My mum has been battling with cancer for past two years, it's been bone, lung and liver. She's had chemo and it's seemed to have reduced the markers. Then earlier this year she's been told she has three brain tumors, she had cyber knife which reduced the tumors right down, and they said it's good news, these tumors can be managed. Then due to coronavirus she hadn't been able to have her weekly chemo past six weeks. She has gradually gone down hill since, and had trouble walking and getting confused. She was admitted to hospital and I begged them for a brain scan which they weren't going to do. They did a brain scan and it showed she now has 38 tumors. They given her months or days as they don't know.

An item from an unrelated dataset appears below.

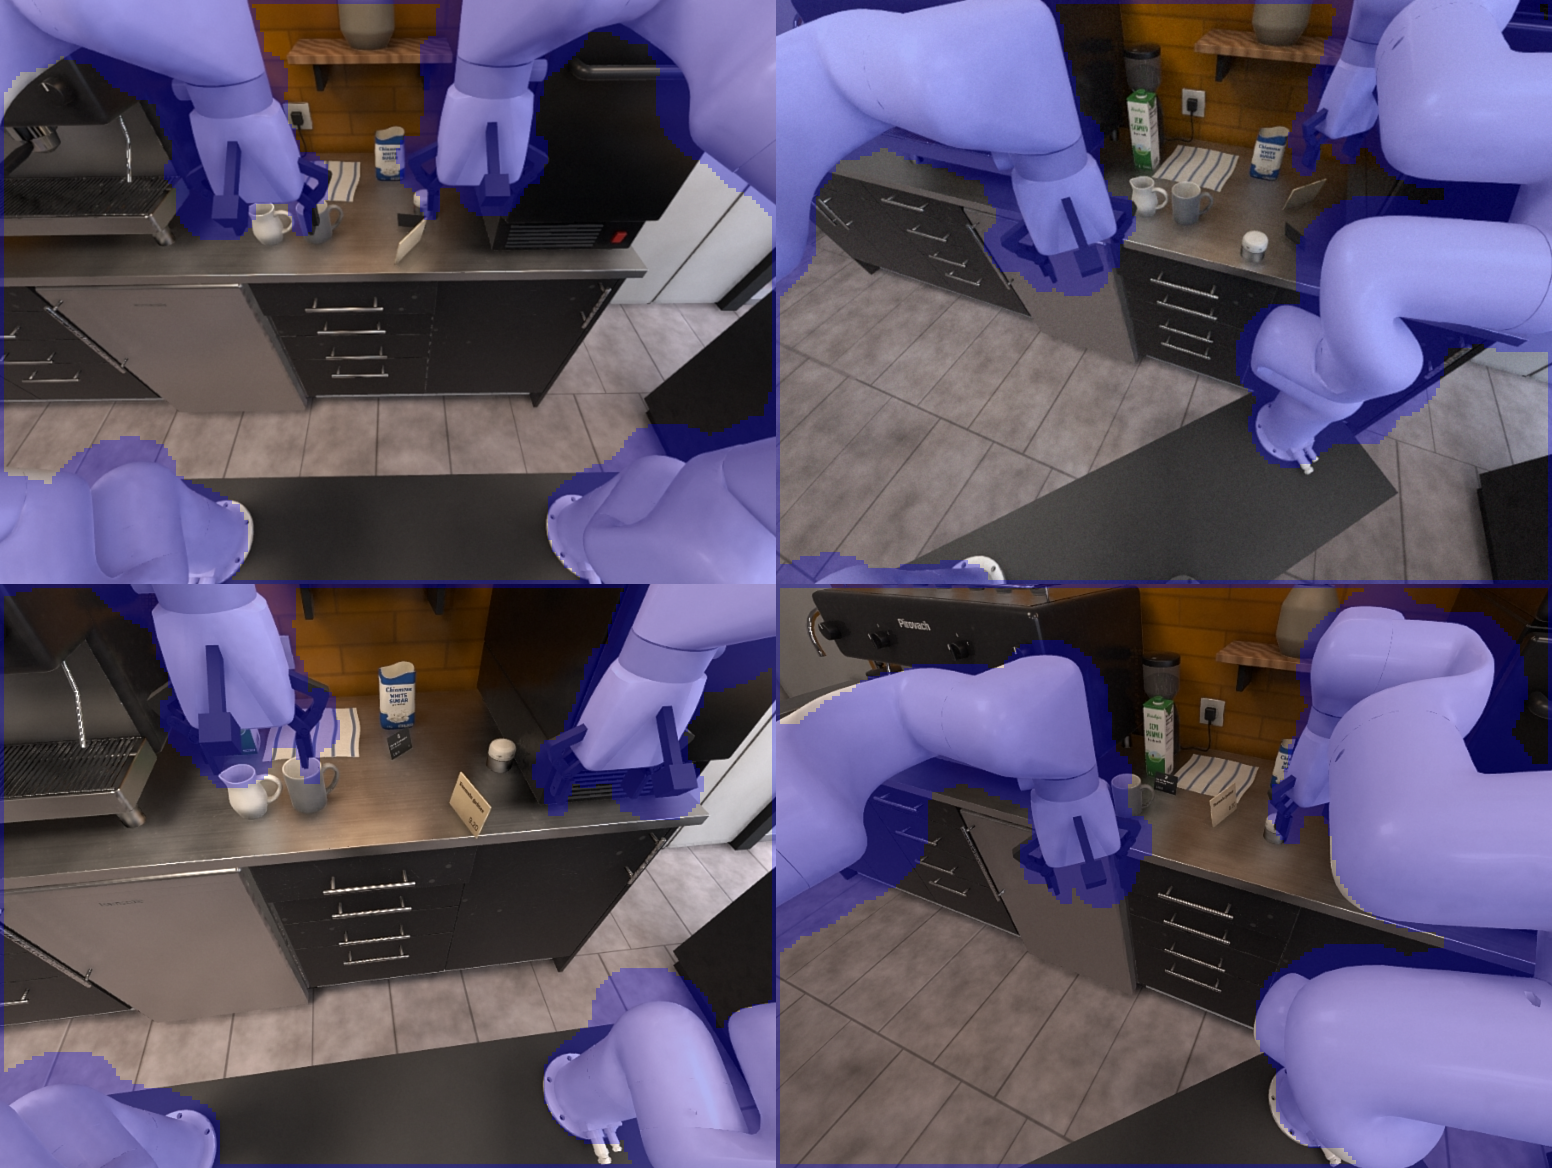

Im currently living with my mum and looking after her. It's been a nightmare for us both. But what's been the most painful is her change of personality, which I realise is an effect of the tumors. She's very angry with me all the time, and keeps saying I give her no support, when the truth is I have given my all, I wait on her, cook her meals, get her whatever she desires, I try and get her to talk to me how she feels, but she ends up arguing with me I'm at a loss of what to do now, I feel I have already lost my mom in a way as she's no longer herself. I also feel very bad for her and how she must feel which is frustrating. I try and talk to her and listen, but everything I say she takes offense at and gets angry.
She is due radiotherapy this week, which they say might by her days.
I'm not sure what to do to try and make her feel better, I feel like I'm treading on eggshells all the time.